Kendati demikian, tahun 2000 terdapat insiden yang sangat memilukan di Payatas. Tumpukan sampah yang menggunung di Payatas tiba-tiba menjadi longsor dan naasnya banyak orang yang bekerja di tempat ini menjdi korban akibat kejadian itu. Kabarnya sekitar 200-1000 orang kehilangan nyawa akibat tragedi ini.
Tempat tersebut ditutup untuk smentara waktu. Namun demikian, warga sekitar yang menggantungkan hidup pada Payatas protes besar. Sebab penutupan tempat tersebut membuat mereka kehilangan sumber penghasilan.
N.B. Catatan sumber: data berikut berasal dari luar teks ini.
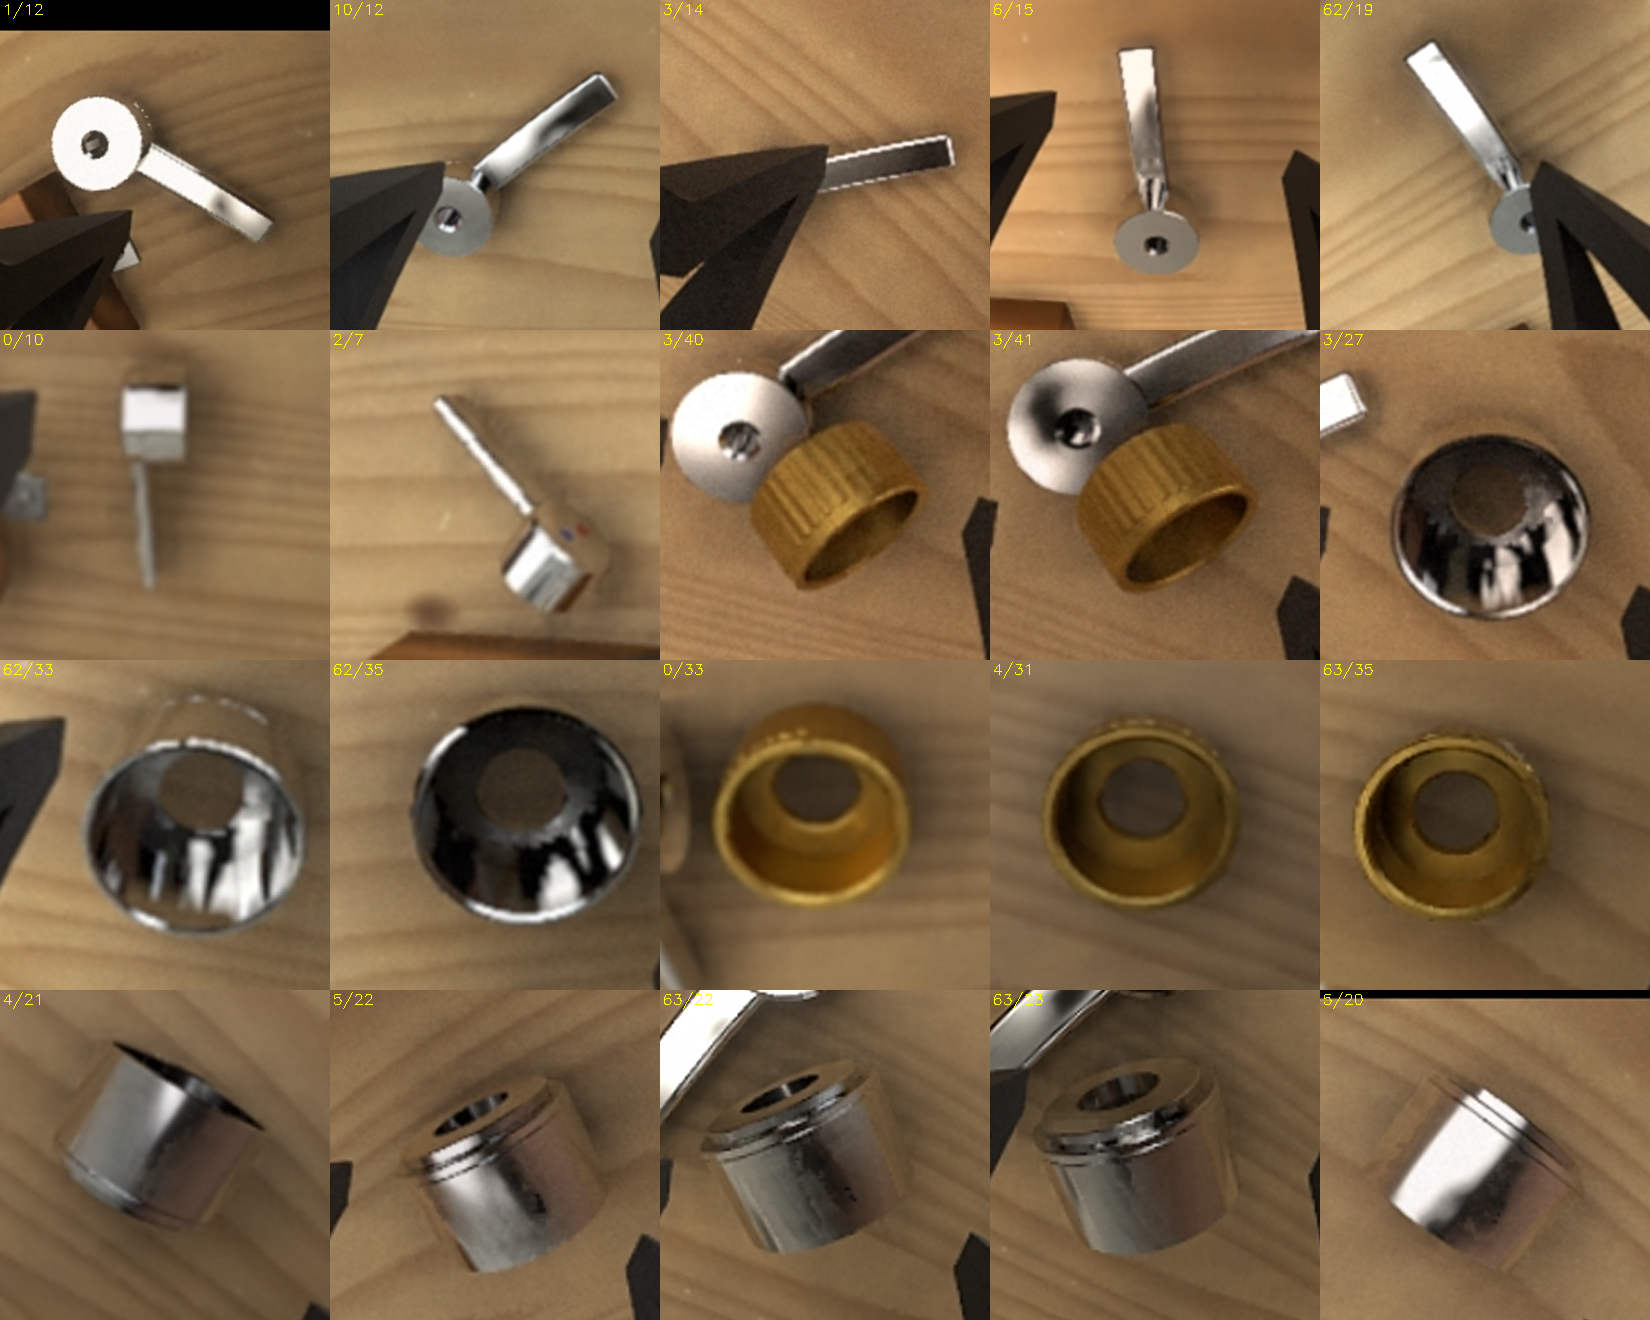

Akhirnya, warga menuntut agar tempat pembuangan sampah dibuka kembali agar mereka bisa kembali menyambung hidup. Perlahan, para pemulung sampah tidak hanya mencari barang bekas saja melainkan sisa-sisa makanan untuk di daur ulang.
Makanan ini disebut pagpag yang secara harfiah bearti menghilangkan debu atau kotoran. Awalnya pagpag adalah tindakan membersihkan debu dari kotoran. Namun seiring berjalannya waktu, istilah ini lebih sering dijadikan istilah untuk makanan yang sudah didaur ulang menjadi makanan untuk dikonsumsi.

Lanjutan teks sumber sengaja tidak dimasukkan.